Klubobmann Gottfried Waldhäusl gab dafür ein Beispiel, auch wenn nicht bekannt ist um welche Stadt es sich handelt: „Ein Beispiel dafür ist ein Integrationsverein in einer Statutarstadt, der ehrenamtliche Asylhilfe anbietet und vor allem Menschen mit Migrationshintergrund unterstützt. Subventioniert wird der Verein von sage und schreibe sieben  offiziellen Stellen des Landes. Dazu gehören: Sozialabteilung NÖ, Integrationsservice NÖ, Frauenreferat NÖ, Jugendwohlfahrt NÖ, Jugendreferat NÖ Landesregierung, NÖGUS und Volkskultur NÖ. Zusätzlich erhält der Verein Geld von: Bundesministerium für Inneres, Bundeskanzleramt, Bundesministerium für Wirtschaft, Familie und Jugend sowie dem Bundesministerium für Frauen und öffentlichen Dienst. Summa summarum: Zwölf Förderstellen!
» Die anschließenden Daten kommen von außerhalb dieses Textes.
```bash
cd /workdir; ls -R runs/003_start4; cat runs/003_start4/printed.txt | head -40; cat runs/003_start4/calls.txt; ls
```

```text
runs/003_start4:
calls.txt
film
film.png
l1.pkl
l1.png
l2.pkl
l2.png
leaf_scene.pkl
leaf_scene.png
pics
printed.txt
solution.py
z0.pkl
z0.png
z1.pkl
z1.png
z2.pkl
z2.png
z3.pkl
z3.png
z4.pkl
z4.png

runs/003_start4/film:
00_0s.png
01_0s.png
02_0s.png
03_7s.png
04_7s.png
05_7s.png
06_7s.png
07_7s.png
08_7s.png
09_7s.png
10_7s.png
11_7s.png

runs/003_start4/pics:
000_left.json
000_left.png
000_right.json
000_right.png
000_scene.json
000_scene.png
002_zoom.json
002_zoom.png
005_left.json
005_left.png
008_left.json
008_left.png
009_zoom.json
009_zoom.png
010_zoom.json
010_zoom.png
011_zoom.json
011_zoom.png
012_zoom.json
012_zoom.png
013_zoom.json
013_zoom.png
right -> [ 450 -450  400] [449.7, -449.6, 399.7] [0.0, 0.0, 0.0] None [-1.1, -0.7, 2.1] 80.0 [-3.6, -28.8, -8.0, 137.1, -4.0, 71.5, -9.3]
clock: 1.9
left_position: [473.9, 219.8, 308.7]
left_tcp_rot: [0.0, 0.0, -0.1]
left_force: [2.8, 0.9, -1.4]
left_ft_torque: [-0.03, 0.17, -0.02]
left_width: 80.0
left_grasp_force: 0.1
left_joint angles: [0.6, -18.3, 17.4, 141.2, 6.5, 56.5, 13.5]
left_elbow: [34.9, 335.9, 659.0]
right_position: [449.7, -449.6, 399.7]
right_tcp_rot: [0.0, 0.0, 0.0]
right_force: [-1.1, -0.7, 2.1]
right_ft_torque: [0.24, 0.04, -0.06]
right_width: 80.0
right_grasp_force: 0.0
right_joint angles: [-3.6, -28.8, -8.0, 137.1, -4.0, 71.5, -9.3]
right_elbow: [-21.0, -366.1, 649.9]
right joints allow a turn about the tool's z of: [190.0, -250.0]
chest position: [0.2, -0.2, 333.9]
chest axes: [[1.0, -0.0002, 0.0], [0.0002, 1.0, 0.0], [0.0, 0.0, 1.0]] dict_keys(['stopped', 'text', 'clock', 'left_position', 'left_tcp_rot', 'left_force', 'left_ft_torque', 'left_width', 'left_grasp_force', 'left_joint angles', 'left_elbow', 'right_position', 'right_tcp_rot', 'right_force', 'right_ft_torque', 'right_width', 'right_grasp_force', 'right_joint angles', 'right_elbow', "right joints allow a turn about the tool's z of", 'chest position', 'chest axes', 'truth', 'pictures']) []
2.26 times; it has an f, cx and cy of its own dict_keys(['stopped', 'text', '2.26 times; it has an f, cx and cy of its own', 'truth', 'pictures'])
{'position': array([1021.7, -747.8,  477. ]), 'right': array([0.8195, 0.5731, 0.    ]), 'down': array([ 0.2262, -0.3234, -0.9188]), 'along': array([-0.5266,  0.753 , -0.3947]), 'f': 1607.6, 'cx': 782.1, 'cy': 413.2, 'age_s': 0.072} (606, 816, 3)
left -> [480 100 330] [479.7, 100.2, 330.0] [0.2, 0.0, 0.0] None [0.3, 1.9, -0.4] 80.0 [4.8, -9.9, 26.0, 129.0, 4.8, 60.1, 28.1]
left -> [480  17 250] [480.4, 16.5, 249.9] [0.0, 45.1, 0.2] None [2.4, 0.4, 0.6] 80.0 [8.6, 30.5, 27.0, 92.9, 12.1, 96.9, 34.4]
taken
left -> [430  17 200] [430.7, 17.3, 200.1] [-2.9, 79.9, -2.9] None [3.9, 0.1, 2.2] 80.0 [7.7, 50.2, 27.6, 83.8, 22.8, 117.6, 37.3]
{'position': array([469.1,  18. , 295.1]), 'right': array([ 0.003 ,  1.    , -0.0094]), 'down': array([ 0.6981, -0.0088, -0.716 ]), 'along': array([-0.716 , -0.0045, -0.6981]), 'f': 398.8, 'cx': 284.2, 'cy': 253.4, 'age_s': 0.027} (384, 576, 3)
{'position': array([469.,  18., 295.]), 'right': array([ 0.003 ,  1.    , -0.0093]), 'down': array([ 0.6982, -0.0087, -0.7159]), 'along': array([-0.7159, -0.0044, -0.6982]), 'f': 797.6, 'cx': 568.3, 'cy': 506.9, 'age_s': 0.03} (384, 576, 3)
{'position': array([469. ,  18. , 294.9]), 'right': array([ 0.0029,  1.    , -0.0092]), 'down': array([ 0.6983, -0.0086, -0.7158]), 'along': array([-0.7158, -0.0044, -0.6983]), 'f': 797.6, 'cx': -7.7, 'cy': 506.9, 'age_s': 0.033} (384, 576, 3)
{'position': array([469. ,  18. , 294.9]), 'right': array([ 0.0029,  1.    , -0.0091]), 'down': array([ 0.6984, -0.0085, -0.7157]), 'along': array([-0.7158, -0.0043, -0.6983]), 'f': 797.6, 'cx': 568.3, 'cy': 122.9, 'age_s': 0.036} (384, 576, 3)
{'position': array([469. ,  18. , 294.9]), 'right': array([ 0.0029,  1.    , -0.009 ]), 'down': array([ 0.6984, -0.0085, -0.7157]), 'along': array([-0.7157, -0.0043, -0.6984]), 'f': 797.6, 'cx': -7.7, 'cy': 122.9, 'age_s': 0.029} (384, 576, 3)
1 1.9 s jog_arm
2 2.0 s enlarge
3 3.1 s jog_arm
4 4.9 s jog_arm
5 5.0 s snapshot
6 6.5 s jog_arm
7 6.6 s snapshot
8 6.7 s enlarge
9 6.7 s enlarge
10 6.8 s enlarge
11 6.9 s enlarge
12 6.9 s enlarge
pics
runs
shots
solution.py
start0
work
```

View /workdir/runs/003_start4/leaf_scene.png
Unsere Landsleute werden somit fleißig zur Kasse gebeten und zahlen neben den 200 Millionen Euro für das Asylwesen in NÖ auch noch Millionen für die Selbstverwirklichung sozialromantischer Gutmenschenvereine.“

Aus diesem Grund kündigte die FPÖ an, eine Anfragenserie zu starten, die das gesamten Fördersystem im Asyl- und Integrationsbereich durchleuchten soll. Landesparteiobmann Walter Rosenkranz geht dafür von einer Zeitspanne von einem halben Jahr aus. „Denn während unsere eigenen Sport-, Kultur-, Jugend- und Traditionsvereine finanziell ausgehungert werden, sitzt die Asylindustrie auf einem stetig anwachsenden Berg von Steuergeld. Dieser sozialen Ungerechtigkeit sagt die FPÖ Niederösterreich den Kampf an!,“ so Rosenkranz abschließend.

Reaktionen

Der Landesgeschäftsführer der ÖVP NÖ, Bernhard Ebner, reagierte prompt auf die Aussagen der FPÖ: „Während die FPÖ NÖ schon jetzt im Dauer-Wahlkampf steckt und alle Niederösterreicher als Verlierer abstempelt, steht bei uns die Arbeit für das Land im Mittelpunkt. Alles für Arbeit ist nicht nur unser Auftrag, sondern zeigt sich auch anhand von gezielten Initiativen am Arbeitsmarkt, für die Wirtschaft, aber auch im Bereich der Infrastruktur und im öffentlichen Verkehr,“ kommentiert er die Pläne.